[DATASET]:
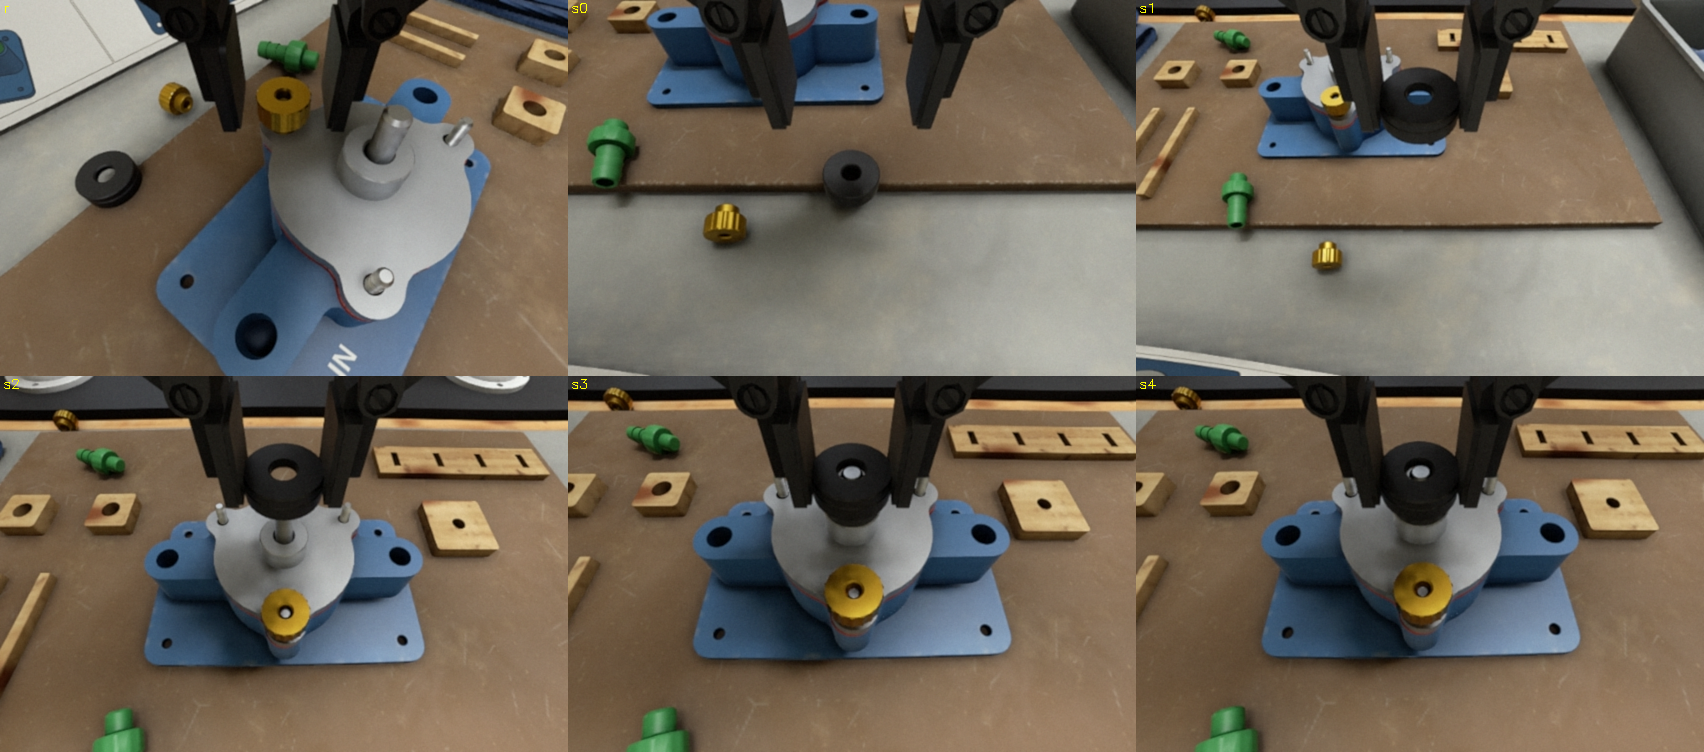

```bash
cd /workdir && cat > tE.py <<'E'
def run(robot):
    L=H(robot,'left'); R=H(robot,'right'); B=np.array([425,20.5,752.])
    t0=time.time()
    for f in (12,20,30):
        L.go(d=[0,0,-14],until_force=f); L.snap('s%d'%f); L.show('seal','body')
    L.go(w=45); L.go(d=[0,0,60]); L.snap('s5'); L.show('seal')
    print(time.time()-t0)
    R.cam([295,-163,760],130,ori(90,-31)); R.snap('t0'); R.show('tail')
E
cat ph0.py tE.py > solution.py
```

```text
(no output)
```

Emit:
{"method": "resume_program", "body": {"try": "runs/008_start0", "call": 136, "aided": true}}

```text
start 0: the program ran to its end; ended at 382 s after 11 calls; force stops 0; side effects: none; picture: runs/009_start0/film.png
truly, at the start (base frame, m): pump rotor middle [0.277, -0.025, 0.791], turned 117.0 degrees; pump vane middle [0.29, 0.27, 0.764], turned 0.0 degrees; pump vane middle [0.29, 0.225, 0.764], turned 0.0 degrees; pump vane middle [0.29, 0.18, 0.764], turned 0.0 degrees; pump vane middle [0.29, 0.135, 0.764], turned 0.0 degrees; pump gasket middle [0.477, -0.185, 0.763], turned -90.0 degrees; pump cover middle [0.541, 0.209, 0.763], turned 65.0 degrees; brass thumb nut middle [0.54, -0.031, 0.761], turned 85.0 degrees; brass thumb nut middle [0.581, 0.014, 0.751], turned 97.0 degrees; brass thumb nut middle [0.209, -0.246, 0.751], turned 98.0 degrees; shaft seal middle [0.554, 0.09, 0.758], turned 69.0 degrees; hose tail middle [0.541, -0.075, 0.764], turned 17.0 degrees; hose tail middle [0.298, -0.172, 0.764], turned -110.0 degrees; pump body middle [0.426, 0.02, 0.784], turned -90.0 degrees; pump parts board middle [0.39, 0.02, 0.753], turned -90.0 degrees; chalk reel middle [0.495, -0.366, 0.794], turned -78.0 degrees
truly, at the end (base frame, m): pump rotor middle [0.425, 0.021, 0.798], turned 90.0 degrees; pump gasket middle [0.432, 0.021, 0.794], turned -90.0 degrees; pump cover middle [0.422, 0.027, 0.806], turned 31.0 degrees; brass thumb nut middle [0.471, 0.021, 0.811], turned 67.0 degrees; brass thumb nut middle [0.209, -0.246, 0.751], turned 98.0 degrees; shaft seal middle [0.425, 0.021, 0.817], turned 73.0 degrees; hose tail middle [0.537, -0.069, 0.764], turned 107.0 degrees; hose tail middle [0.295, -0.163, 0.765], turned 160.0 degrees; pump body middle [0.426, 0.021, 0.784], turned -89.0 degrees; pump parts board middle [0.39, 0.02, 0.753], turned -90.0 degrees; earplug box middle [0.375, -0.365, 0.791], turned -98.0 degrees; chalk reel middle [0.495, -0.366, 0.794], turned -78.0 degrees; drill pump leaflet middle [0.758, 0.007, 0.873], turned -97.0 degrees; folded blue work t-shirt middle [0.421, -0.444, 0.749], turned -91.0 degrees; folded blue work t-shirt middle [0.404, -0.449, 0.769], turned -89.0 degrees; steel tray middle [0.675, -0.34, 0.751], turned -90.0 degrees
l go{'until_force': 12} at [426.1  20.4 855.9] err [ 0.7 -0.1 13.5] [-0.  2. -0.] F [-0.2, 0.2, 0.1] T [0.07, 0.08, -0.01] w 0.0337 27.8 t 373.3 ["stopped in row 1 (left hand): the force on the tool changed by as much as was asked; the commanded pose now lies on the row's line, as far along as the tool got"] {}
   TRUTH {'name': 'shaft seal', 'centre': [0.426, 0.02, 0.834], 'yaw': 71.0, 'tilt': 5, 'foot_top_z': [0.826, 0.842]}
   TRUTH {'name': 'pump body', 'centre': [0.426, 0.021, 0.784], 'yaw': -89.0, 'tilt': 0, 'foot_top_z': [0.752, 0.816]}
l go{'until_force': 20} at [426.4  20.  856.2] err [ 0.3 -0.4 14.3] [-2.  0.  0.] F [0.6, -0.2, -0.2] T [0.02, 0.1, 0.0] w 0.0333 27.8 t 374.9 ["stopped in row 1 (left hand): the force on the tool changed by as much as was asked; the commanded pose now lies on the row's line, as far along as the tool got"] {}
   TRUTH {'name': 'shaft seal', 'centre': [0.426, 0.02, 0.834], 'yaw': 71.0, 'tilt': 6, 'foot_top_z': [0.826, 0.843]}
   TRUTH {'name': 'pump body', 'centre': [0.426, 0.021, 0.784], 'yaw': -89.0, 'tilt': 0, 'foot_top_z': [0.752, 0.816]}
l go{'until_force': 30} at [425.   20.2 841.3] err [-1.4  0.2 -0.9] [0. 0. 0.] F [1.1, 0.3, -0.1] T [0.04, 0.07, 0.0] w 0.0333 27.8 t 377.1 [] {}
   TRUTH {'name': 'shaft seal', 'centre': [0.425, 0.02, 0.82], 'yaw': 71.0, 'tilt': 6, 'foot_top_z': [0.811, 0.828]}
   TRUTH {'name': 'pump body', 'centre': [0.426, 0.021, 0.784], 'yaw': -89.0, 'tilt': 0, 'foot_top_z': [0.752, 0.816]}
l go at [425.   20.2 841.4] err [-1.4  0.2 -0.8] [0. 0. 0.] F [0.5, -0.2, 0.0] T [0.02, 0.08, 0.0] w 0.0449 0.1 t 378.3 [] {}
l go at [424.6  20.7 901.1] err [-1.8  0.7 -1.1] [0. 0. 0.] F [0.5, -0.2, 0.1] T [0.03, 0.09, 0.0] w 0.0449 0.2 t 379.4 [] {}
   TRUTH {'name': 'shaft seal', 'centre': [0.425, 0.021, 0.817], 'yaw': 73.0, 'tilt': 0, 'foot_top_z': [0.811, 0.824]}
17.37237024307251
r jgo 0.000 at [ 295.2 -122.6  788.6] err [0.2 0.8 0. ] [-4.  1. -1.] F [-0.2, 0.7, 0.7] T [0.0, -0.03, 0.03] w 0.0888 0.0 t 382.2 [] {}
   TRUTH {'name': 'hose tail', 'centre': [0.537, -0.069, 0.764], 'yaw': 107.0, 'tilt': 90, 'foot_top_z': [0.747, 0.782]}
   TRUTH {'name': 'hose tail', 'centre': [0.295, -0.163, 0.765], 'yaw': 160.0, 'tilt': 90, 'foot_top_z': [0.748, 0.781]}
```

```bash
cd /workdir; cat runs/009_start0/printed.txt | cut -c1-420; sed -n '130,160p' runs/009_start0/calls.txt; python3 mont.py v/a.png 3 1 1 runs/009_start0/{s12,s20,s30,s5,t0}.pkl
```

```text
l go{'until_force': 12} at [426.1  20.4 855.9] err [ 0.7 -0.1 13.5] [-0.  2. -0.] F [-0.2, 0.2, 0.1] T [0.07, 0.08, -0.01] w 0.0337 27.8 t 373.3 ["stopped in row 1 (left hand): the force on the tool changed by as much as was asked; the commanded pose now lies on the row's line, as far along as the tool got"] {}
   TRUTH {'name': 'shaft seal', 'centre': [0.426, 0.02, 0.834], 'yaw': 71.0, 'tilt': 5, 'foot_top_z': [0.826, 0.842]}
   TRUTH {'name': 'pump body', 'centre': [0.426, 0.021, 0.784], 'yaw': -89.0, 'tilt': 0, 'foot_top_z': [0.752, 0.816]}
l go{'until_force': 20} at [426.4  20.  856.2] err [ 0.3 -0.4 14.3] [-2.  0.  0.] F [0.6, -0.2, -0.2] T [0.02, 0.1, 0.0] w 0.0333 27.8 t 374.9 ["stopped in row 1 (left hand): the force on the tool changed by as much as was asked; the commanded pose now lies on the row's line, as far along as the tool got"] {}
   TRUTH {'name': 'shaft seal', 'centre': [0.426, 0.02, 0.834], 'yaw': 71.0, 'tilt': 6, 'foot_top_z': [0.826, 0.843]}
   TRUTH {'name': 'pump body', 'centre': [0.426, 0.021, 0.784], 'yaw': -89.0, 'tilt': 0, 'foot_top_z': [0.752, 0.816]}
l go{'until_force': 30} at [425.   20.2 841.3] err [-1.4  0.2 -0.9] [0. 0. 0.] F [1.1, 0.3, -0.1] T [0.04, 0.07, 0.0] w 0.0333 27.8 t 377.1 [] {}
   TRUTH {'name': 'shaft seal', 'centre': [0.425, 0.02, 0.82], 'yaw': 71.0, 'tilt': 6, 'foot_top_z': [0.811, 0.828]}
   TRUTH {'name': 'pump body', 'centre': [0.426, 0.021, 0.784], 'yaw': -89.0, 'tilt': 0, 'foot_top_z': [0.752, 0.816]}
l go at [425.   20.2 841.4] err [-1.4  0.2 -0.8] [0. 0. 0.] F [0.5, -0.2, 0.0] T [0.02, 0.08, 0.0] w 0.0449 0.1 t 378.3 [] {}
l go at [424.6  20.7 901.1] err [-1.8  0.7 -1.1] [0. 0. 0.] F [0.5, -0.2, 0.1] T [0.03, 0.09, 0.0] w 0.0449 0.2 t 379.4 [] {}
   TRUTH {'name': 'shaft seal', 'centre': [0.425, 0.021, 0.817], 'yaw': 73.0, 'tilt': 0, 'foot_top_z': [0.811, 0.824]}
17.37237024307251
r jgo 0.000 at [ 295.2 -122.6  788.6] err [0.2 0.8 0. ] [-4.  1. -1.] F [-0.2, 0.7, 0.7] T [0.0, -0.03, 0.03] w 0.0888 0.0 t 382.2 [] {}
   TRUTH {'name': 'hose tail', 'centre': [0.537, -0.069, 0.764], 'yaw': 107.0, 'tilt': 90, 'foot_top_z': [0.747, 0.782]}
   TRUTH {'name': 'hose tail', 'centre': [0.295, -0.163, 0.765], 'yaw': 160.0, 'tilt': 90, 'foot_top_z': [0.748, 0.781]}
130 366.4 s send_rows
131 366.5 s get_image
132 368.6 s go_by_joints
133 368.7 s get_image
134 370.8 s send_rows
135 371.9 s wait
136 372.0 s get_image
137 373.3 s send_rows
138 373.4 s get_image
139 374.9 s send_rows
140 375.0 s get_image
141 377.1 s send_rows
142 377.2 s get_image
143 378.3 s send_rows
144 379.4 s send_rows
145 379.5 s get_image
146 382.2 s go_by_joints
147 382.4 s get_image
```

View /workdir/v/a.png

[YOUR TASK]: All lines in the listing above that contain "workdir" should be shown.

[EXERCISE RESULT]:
cd /workdir && cat > tE.py <<'E'
cd /workdir; cat runs/009_start0/printed.txt | cut -c1-420; sed -n '130,160p' runs/009_start0/calls.txt; python3 mont.py v/a.png 3 1 1 runs/009_start0/{s12,s20,s30,s5,t0}.pkl
View /workdir/v/a.png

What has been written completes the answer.